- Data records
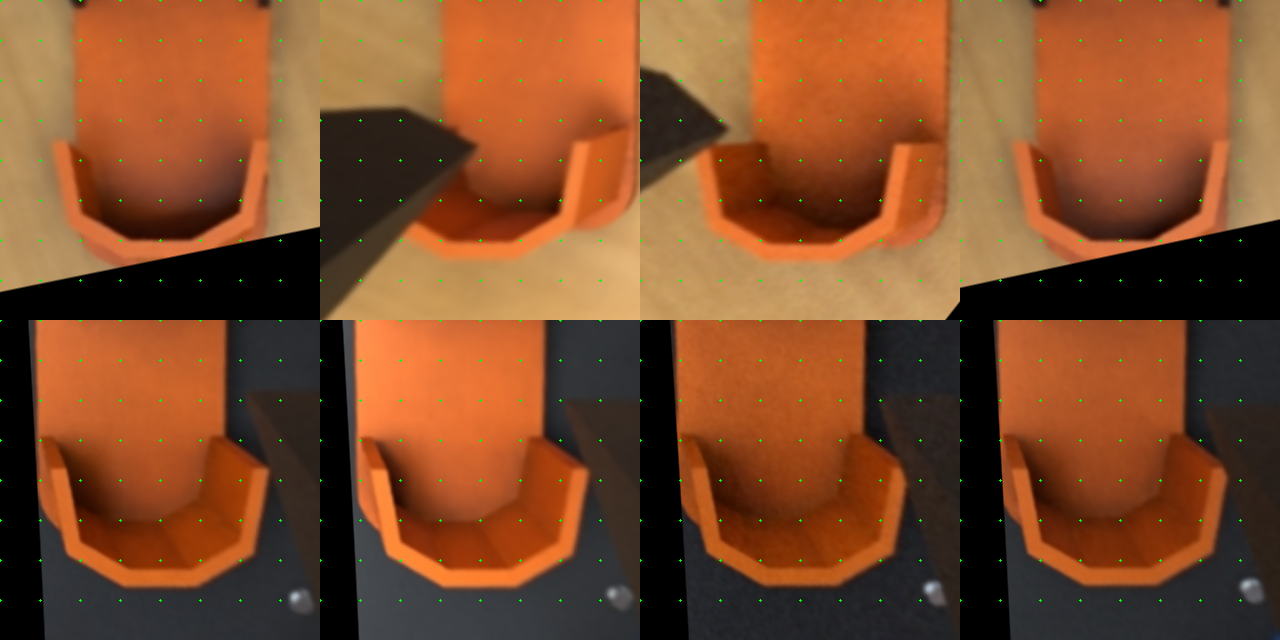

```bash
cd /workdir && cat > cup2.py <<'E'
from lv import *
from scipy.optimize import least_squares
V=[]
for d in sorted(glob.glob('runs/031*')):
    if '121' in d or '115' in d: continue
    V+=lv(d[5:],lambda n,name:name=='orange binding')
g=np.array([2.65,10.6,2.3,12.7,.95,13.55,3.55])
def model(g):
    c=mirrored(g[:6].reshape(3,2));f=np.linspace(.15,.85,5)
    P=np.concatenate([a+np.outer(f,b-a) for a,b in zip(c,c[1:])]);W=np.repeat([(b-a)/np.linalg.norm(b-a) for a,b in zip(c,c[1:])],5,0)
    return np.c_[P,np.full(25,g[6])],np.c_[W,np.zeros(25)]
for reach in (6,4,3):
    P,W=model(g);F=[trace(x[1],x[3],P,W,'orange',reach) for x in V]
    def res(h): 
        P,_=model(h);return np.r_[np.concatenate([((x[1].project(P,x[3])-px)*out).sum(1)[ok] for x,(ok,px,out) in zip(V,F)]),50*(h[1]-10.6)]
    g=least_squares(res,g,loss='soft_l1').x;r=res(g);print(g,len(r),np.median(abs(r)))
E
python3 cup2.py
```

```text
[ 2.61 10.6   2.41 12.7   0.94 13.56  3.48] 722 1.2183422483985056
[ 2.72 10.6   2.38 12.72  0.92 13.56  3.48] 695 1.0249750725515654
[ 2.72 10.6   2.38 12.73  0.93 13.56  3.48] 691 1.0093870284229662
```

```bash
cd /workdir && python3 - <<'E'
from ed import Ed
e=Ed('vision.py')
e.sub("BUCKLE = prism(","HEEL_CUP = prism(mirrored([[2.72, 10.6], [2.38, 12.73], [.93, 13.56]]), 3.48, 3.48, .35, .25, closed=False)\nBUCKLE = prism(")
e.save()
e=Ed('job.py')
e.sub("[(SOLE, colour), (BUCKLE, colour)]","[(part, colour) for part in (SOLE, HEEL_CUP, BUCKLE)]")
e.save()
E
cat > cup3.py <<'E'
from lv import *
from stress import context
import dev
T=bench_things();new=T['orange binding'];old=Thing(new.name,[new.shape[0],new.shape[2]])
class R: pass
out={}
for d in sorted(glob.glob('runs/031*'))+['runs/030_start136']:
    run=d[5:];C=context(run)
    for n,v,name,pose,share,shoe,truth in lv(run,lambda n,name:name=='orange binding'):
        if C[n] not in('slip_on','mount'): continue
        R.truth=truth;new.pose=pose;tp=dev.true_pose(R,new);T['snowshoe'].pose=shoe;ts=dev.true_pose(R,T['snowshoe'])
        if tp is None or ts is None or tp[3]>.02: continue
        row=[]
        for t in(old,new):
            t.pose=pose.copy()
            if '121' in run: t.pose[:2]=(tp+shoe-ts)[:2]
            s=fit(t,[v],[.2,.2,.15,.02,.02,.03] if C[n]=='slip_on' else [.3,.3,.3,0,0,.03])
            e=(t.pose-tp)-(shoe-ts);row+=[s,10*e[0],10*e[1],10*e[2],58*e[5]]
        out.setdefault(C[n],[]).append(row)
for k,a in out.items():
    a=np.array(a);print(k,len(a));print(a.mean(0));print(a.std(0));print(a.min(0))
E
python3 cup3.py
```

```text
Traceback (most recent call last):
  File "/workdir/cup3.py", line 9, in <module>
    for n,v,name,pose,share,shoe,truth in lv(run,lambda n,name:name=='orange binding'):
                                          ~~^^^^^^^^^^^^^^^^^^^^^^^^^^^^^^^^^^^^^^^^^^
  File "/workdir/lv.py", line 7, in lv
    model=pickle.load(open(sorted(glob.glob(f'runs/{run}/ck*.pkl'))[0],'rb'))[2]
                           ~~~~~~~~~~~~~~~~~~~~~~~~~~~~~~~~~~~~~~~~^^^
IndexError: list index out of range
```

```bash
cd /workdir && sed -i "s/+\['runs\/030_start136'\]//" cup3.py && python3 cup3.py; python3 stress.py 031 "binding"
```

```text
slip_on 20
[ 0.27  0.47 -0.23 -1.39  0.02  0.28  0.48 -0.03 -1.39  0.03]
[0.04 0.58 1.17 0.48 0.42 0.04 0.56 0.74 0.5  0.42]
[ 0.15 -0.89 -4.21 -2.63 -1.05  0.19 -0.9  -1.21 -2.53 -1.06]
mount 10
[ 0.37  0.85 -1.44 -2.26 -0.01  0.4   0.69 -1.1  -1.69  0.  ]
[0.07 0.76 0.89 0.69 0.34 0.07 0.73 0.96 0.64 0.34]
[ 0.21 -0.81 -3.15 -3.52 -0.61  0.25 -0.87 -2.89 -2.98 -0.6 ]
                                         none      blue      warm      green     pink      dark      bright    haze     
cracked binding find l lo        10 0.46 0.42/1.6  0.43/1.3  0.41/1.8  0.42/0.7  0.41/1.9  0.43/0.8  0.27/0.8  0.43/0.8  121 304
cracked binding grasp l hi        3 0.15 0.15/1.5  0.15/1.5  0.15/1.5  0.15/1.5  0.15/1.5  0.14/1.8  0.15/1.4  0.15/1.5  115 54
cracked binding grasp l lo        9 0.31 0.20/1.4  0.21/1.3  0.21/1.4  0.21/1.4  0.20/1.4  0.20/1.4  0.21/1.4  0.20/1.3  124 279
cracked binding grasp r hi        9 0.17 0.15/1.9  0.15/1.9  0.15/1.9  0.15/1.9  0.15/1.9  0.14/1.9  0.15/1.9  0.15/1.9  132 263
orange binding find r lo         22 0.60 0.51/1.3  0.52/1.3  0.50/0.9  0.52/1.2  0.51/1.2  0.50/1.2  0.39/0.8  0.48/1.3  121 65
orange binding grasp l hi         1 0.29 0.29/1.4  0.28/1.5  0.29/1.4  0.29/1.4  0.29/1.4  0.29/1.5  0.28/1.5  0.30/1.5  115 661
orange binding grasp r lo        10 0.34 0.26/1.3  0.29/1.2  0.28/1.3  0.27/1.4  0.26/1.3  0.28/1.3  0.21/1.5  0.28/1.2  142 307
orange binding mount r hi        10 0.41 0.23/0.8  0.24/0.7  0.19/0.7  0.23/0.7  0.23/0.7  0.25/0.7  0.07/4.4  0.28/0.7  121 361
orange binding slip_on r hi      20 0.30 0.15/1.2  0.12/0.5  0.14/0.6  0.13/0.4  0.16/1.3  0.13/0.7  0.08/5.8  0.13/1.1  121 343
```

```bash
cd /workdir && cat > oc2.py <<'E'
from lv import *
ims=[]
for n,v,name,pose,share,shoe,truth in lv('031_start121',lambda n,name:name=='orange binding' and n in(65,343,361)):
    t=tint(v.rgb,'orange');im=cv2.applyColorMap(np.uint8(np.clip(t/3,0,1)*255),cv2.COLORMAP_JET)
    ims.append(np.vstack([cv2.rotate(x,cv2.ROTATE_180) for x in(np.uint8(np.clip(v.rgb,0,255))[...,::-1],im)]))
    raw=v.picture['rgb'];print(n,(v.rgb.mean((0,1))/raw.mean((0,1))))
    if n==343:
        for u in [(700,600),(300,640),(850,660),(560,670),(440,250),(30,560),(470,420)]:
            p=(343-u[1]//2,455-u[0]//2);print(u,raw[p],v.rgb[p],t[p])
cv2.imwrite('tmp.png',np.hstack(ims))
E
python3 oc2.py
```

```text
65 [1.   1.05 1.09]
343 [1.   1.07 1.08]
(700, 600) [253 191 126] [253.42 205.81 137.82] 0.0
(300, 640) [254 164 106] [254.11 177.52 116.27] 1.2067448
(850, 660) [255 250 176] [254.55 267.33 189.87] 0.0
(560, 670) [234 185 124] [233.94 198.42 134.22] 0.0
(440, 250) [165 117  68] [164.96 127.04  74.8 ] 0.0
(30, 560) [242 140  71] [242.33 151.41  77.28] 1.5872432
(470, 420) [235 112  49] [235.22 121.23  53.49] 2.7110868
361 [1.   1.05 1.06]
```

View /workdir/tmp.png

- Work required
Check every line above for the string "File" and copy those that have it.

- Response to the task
  File "/workdir/cup3.py", line 9, in <module>
  File "/workdir/lv.py", line 7, in lv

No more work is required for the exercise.